The Canadian Plastic Bag Association had challenged the city’s authority to enact the bylaw. In a June 19, 2018 judgment, the British Columbia Supreme Court threw out all of the association’s arguments.

According to local media reports, the District of Squamish, emboldened by the decision, is preparing to move on its own local ban on plastic bags and straws.

The Victoria bylaw forbids handing out checkout bags without first asking customers if they need one. Bags supplied on request must be of paper or be reusable and must carry a charge of no less than 15 cents for paper bags, and one dollar for reusable bags. Plastic bags and free checkout bags are expressly forbidden.

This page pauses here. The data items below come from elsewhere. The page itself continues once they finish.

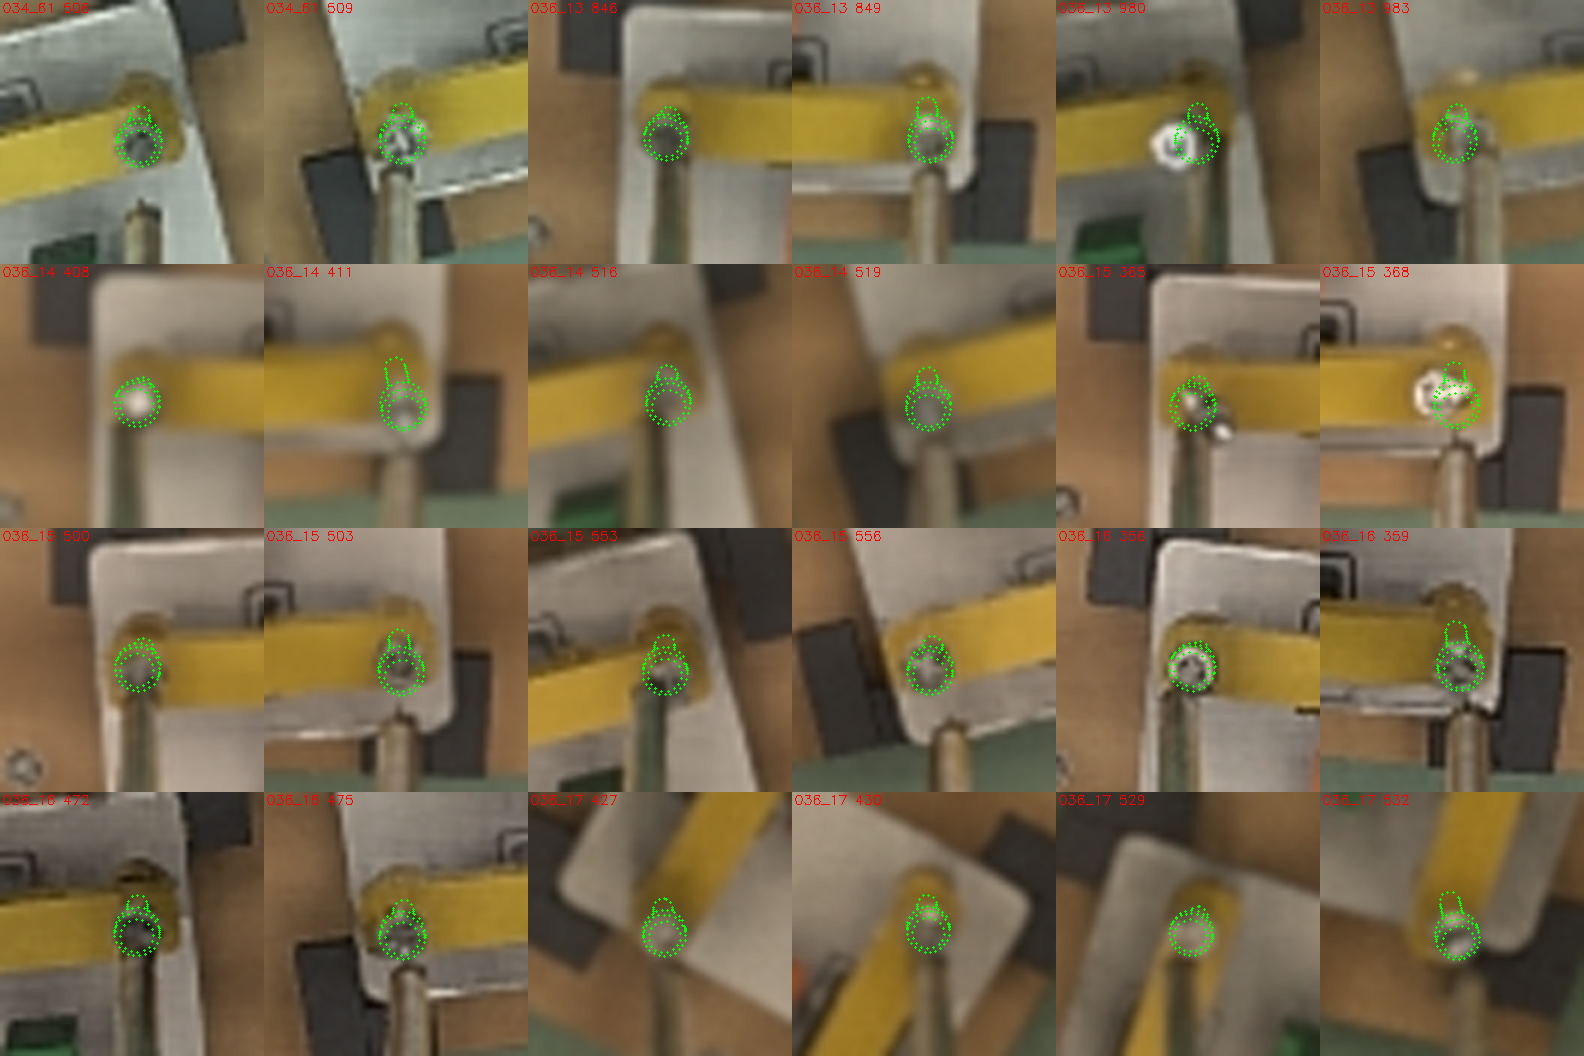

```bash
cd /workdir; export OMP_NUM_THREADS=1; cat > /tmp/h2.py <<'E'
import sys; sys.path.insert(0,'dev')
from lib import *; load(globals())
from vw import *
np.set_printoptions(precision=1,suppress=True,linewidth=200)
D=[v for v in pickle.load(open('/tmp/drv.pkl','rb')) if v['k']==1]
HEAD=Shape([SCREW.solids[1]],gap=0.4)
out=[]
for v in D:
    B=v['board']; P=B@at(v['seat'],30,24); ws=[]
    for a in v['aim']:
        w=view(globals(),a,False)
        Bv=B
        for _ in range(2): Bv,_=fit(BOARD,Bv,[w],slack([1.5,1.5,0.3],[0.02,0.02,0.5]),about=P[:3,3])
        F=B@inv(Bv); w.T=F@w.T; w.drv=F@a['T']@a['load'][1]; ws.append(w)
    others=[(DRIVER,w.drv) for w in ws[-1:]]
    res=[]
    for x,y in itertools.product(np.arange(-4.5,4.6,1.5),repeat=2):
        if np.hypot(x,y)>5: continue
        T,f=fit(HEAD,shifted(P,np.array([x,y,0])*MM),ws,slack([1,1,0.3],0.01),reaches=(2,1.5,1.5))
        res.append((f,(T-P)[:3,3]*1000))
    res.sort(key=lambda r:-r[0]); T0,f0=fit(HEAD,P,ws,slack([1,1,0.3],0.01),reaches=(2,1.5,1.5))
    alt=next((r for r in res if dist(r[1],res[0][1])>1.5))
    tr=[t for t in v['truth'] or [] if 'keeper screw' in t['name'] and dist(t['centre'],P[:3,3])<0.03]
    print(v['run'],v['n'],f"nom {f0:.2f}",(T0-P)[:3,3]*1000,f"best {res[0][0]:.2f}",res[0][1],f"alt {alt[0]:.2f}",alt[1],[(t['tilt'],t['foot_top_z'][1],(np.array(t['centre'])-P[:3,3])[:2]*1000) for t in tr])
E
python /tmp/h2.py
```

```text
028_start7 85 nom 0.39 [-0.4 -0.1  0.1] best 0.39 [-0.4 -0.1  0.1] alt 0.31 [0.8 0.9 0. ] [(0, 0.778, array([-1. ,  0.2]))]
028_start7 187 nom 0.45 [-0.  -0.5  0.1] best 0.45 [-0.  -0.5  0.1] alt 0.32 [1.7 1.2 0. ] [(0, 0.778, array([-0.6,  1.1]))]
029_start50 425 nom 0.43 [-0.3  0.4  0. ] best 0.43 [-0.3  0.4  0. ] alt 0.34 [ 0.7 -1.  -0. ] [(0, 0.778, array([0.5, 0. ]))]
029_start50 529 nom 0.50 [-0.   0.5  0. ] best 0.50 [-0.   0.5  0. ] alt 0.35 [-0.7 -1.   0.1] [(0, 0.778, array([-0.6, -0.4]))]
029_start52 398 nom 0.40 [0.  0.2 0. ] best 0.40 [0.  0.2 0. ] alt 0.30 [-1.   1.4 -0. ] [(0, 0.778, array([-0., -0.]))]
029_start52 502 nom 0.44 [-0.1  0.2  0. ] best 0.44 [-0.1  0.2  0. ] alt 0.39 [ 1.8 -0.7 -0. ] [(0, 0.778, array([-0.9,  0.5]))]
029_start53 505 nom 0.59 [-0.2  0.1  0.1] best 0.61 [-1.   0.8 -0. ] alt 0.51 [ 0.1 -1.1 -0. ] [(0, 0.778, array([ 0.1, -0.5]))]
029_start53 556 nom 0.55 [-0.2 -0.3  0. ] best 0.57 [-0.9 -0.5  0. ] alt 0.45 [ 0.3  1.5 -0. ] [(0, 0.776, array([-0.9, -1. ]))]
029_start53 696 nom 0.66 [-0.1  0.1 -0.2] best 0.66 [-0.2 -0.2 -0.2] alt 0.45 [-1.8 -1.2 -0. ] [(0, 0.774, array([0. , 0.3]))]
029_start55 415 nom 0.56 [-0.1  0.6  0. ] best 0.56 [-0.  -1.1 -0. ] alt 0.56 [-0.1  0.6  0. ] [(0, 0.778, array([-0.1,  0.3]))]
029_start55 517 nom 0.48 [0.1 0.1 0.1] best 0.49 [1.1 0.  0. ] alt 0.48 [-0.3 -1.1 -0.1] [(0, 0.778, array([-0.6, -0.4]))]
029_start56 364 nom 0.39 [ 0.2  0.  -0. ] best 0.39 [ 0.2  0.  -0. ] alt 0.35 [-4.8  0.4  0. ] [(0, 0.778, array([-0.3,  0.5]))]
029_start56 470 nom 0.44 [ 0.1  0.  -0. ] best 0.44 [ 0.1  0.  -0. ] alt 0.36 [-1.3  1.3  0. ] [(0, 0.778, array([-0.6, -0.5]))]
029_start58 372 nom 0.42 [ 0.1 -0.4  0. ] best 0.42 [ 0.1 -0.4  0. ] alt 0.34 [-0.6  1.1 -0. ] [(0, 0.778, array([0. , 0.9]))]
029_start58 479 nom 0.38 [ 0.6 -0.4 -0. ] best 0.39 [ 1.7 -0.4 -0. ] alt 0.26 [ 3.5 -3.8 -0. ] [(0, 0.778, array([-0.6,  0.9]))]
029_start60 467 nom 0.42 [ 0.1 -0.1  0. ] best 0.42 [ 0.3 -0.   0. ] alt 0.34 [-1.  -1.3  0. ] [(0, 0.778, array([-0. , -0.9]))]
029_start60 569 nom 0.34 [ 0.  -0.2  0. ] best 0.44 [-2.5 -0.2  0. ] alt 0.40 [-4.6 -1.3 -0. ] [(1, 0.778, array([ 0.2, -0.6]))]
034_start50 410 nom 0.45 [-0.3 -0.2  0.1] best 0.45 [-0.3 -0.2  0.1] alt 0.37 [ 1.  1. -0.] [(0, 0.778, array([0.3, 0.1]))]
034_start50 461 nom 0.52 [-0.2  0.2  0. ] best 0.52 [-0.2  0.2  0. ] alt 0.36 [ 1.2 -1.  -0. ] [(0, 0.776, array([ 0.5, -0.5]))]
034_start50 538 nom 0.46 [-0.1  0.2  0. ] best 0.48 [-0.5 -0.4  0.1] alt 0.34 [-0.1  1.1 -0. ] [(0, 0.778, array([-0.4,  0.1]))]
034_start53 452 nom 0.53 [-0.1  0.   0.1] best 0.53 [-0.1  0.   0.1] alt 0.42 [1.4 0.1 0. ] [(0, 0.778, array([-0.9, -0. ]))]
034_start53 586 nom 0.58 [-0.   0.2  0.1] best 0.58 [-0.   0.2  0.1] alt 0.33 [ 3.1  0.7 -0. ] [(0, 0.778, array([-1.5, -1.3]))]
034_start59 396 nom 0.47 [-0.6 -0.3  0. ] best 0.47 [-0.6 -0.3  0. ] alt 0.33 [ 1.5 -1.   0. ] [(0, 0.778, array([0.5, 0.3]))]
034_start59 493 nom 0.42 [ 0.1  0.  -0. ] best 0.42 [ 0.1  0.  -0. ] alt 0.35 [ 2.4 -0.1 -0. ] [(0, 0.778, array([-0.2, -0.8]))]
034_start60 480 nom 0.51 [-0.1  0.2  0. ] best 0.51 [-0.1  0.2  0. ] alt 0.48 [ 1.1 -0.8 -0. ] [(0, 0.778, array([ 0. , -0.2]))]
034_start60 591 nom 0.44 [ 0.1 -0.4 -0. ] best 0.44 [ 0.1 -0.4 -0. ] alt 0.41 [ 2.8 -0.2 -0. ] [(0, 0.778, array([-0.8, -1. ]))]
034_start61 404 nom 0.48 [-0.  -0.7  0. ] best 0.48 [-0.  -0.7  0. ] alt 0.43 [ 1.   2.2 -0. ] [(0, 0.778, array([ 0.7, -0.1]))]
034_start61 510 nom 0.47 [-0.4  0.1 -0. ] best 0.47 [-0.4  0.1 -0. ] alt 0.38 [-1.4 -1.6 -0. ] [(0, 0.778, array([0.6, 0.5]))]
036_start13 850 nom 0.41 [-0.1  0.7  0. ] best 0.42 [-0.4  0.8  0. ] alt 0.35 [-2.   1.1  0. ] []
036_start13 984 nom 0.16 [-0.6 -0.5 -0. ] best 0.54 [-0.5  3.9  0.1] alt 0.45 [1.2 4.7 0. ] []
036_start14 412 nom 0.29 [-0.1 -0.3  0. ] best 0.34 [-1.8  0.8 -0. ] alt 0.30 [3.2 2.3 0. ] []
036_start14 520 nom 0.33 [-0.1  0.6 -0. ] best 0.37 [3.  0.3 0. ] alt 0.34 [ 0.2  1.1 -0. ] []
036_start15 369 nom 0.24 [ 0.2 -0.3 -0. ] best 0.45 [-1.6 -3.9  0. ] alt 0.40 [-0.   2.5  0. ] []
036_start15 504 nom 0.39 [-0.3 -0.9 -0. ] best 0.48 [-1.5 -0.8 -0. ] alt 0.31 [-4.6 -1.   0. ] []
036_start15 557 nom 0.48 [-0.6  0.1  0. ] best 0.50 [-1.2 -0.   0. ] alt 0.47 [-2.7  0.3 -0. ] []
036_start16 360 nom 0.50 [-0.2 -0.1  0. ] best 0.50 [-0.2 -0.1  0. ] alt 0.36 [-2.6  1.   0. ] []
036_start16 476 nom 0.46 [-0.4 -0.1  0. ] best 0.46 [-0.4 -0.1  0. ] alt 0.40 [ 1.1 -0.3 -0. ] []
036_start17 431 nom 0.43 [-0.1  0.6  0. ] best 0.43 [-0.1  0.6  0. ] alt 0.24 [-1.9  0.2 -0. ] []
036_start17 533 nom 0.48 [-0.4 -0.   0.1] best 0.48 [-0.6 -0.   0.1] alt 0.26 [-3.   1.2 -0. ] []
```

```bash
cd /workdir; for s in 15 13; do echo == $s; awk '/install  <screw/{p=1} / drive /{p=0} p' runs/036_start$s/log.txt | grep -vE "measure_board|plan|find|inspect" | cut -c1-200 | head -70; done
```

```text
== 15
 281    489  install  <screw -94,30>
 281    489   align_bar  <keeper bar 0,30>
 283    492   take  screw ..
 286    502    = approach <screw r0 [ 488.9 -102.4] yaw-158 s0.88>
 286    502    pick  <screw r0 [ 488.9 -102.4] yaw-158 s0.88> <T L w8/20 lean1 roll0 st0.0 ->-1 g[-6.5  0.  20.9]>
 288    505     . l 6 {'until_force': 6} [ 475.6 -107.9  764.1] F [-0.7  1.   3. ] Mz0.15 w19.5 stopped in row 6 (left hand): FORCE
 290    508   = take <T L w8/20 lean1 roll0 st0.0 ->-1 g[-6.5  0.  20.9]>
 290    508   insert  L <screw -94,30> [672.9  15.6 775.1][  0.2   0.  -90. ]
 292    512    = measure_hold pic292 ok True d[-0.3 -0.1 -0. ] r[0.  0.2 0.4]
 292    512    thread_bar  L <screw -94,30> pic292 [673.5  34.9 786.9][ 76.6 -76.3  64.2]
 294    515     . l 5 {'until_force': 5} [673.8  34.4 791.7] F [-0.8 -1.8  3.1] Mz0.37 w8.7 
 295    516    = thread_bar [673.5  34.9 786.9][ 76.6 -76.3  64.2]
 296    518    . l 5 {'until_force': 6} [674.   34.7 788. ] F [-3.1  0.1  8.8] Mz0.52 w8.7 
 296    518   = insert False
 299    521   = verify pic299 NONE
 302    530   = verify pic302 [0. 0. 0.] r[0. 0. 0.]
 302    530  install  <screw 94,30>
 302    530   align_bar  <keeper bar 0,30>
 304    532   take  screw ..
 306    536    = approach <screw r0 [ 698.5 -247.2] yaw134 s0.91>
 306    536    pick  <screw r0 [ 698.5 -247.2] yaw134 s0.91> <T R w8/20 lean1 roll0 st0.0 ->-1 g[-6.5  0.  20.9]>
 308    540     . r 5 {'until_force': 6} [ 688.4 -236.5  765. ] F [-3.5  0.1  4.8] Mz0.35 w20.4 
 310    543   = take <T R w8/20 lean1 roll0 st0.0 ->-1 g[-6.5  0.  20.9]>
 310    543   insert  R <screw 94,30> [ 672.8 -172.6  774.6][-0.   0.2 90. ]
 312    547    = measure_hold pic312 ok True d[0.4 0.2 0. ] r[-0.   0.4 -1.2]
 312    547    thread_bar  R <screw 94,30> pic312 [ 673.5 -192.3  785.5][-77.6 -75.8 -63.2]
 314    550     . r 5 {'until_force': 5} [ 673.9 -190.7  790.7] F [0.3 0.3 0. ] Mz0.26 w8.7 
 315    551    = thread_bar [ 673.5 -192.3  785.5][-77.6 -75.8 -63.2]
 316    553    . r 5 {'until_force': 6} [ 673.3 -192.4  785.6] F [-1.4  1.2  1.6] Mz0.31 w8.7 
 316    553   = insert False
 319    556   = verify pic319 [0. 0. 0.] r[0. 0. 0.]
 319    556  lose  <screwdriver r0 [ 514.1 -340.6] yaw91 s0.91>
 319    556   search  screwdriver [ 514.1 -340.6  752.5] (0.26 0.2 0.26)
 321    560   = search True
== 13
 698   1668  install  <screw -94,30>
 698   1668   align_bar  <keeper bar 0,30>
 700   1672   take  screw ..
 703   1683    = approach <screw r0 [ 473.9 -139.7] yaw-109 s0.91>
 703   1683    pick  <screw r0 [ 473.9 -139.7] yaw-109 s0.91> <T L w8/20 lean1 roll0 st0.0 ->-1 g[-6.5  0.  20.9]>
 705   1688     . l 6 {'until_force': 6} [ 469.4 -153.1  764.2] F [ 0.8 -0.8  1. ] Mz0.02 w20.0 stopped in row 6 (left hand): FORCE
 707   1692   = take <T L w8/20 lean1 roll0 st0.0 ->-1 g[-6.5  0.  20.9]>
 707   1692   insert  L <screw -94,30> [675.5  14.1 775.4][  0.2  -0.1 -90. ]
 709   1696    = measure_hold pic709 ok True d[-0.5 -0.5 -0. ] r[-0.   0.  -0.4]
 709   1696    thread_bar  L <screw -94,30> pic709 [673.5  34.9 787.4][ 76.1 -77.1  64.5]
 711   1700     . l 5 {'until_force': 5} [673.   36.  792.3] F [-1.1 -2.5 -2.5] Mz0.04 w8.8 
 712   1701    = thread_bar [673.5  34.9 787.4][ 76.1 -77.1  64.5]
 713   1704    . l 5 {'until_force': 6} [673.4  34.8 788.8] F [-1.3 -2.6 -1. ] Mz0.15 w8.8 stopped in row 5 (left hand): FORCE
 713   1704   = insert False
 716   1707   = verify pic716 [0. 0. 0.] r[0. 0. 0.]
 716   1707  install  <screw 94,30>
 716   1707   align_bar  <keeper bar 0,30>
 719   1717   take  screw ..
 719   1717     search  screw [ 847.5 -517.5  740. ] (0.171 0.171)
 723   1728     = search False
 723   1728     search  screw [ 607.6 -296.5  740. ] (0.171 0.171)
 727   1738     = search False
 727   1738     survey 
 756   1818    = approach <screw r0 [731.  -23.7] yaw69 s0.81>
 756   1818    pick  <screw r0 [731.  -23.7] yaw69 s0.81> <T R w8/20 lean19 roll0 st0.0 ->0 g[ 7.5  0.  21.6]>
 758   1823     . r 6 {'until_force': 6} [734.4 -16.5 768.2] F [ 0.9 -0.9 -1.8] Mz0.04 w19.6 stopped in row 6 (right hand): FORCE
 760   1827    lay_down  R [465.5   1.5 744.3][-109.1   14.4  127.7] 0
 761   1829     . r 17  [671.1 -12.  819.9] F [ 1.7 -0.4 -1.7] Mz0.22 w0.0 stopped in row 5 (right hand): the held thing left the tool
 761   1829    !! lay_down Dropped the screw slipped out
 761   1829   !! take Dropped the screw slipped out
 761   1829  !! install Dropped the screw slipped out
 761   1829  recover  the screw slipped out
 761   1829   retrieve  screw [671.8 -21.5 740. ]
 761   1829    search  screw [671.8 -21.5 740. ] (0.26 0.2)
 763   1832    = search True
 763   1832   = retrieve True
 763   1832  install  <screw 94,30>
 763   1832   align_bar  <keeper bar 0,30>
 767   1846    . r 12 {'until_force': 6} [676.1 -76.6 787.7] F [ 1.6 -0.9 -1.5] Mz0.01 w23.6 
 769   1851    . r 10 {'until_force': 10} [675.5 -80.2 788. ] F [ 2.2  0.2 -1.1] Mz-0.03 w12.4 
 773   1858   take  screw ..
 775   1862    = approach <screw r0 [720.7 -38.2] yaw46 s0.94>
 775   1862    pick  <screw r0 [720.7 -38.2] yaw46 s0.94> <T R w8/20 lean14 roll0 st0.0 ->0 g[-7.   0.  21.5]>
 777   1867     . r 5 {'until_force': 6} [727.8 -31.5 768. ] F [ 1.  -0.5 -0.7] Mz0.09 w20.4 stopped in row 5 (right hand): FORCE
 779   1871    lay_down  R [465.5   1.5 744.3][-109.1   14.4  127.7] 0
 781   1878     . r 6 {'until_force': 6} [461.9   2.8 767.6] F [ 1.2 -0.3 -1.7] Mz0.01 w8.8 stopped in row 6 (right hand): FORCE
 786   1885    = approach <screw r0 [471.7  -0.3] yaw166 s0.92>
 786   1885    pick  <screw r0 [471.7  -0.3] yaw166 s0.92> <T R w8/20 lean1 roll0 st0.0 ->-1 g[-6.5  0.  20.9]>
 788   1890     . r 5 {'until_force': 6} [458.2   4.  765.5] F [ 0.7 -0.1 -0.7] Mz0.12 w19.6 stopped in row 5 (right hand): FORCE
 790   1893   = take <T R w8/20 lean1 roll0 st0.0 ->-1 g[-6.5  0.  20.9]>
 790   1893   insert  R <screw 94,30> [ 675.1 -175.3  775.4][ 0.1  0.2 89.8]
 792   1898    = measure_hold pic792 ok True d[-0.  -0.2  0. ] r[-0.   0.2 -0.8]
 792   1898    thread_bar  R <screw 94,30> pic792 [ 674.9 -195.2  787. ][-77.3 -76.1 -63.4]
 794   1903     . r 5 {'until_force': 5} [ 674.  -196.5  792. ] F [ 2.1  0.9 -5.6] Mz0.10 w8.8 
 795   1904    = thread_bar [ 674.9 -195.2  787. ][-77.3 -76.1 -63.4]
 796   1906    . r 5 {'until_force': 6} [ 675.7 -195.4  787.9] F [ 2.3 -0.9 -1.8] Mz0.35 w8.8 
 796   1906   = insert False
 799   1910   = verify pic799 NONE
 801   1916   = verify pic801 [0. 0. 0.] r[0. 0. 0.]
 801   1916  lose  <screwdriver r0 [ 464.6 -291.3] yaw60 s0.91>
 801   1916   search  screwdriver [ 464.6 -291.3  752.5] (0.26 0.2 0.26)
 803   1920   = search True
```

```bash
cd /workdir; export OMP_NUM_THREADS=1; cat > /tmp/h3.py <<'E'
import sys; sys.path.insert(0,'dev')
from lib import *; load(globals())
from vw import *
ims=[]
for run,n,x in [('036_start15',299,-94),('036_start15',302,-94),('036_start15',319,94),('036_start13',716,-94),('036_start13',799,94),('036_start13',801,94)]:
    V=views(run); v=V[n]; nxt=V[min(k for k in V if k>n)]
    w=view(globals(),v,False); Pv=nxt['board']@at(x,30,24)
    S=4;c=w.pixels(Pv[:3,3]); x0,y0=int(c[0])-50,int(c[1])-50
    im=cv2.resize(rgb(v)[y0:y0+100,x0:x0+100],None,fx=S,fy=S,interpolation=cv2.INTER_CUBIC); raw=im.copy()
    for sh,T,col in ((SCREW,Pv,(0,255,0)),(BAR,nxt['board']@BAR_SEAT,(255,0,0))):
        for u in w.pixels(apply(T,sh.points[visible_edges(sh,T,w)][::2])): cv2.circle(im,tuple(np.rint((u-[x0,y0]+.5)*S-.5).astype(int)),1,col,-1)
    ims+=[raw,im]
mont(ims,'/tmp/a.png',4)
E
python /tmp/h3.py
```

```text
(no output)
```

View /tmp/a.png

The Canadian Plastic Bag Association argued that the bylaw was environmental regulation, which requires the approval of the province. The city contended that it was merely business regulation, fully within municipal jurisdiction.

In siding with the city, the court said that the bylaw only regulated the transaction between the merchant and the customer at the point of purchase. Any environmental impact of plastic bag use was the result of actions by the customer or others after the bag was provided. It had nothing to do with the transaction between the merchant and the customer. Therefore, it was business, not environmental, regulation.

The association contended that the impetus for the bylaw was lobbying by an environmental group, Surfrider Foundation, and that the bylaw found support through the municipal legislative process out of concern for the environment. However, the city also presented evidence that municipal council was concerned about the impact of plastic bags on municipal facilities and services.

As to whether the mandatory minimum charge for paper or reusable bags was a fee (permissible under municipal law) or a tax (not permissible), the court agreed that it was a fee, as no money would be remitted to the city.

Victoria says it is working closely with retailers and the community to raise awareness of the new bylaw. It has developed the Retail Toolkit for business owners and will be running a public awareness campaign through the summer 2018.